Try every possible combination of choices. With n items each having two states (include/exclude), the search space is 2ⁿ. Evaluating each combination takes O(n), giving O(n × 2ⁿ). The recursion stack or subset storage uses O(n) space.
Greedy algorithms typically sort the input (O(n log n)) then make a single pass (O(n)). The sort dominates. If the input is already sorted or the greedy choice can be computed without sorting, time drops to O(n). Proving greedy correctness (exchange argument) is harder than the implementation.

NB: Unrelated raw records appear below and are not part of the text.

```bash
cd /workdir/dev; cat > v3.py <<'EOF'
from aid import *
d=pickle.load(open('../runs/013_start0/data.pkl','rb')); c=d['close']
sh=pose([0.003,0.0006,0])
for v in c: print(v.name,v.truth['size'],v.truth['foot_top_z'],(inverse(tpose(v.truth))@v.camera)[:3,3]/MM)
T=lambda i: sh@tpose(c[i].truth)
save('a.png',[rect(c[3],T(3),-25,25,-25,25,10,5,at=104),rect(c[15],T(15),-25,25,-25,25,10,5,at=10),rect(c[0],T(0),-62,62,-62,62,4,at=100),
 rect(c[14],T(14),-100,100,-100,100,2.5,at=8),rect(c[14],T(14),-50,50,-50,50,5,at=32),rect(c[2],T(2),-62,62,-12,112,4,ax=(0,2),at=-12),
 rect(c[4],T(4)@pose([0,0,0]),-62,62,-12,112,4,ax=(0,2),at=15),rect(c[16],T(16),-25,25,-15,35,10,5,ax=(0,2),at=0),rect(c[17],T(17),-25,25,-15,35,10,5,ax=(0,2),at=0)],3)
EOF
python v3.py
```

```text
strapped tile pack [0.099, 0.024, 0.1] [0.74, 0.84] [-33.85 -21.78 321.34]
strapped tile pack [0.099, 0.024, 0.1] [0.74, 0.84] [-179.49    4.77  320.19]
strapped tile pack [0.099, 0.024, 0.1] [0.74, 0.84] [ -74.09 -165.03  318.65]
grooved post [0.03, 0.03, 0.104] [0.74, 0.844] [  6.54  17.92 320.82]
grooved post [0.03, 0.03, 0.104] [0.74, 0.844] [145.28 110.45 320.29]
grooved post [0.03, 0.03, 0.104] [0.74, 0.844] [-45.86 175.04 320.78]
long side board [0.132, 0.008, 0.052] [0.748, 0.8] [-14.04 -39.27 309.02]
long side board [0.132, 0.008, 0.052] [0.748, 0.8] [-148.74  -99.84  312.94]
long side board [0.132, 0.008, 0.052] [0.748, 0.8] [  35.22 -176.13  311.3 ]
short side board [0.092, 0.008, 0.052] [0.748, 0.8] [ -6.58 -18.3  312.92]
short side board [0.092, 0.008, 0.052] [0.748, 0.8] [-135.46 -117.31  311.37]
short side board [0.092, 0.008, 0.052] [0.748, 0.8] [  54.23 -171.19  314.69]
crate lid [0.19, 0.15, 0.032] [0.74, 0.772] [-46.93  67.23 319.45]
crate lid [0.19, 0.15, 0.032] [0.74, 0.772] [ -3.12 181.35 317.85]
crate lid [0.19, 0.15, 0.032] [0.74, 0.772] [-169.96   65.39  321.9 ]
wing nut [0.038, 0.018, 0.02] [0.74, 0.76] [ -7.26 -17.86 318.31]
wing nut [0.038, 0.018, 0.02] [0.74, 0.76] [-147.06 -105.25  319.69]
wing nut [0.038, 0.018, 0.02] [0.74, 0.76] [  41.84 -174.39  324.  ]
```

Review these before coding to avoid predictable interview regressions.
Wrong move: Loop endpoints miss first/last candidate.
Usually fails on: Fails on minimal arrays and exact-boundary answers.
Fix: Re-derive loops from inclusive/exclusive ranges before coding.
Wrong move: Locally optimal choices may fail globally.
Usually fails on: Counterexamples appear on crafted input orderings.
Fix: Verify with exchange argument or monotonic objective before committing.